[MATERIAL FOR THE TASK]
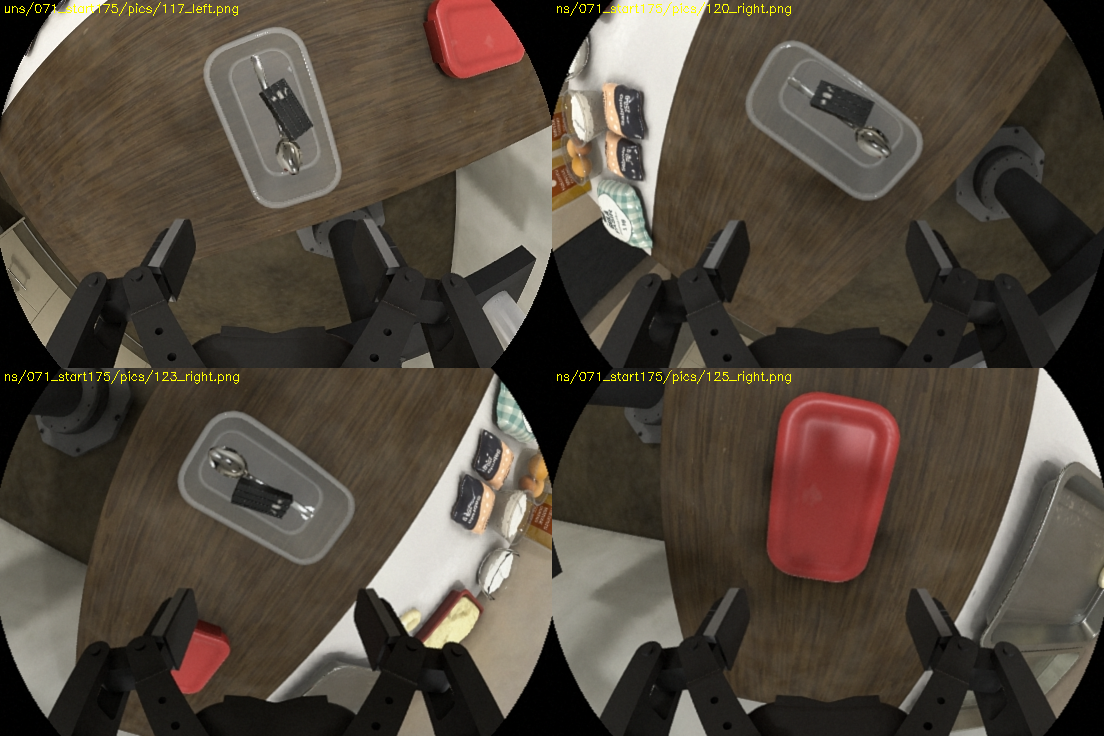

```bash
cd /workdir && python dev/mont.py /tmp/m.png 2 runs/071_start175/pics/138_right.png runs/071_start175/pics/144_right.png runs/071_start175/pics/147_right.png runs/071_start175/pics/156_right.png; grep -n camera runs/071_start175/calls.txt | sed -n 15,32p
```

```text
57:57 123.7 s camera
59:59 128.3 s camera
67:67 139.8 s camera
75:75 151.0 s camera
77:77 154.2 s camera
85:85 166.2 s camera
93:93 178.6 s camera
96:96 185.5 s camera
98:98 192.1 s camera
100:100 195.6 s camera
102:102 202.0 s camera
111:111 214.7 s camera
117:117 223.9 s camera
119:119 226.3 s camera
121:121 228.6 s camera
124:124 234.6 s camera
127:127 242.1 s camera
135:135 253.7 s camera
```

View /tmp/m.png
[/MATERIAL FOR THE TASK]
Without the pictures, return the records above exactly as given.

```bash
cd /workdir && python dev/mont.py /tmp/m.png 2 runs/071_start175/pics/138_right.png runs/071_start175/pics/144_right.png runs/071_start175/pics/147_right.png runs/071_start175/pics/156_right.png; grep -n camera runs/071_start175/calls.txt | sed -n 15,32p
```

```text
57:57 123.7 s camera
59:59 128.3 s camera
67:67 139.8 s camera
75:75 151.0 s camera
77:77 154.2 s camera
85:85 166.2 s camera
93:93 178.6 s camera
96:96 185.5 s camera
98:98 192.1 s camera
100:100 195.6 s camera
102:102 202.0 s camera
111:111 214.7 s camera
117:117 223.9 s camera
119:119 226.3 s camera
121:121 228.6 s camera
124:124 234.6 s camera
127:127 242.1 s camera
135:135 253.7 s camera
```

View /tmp/m.png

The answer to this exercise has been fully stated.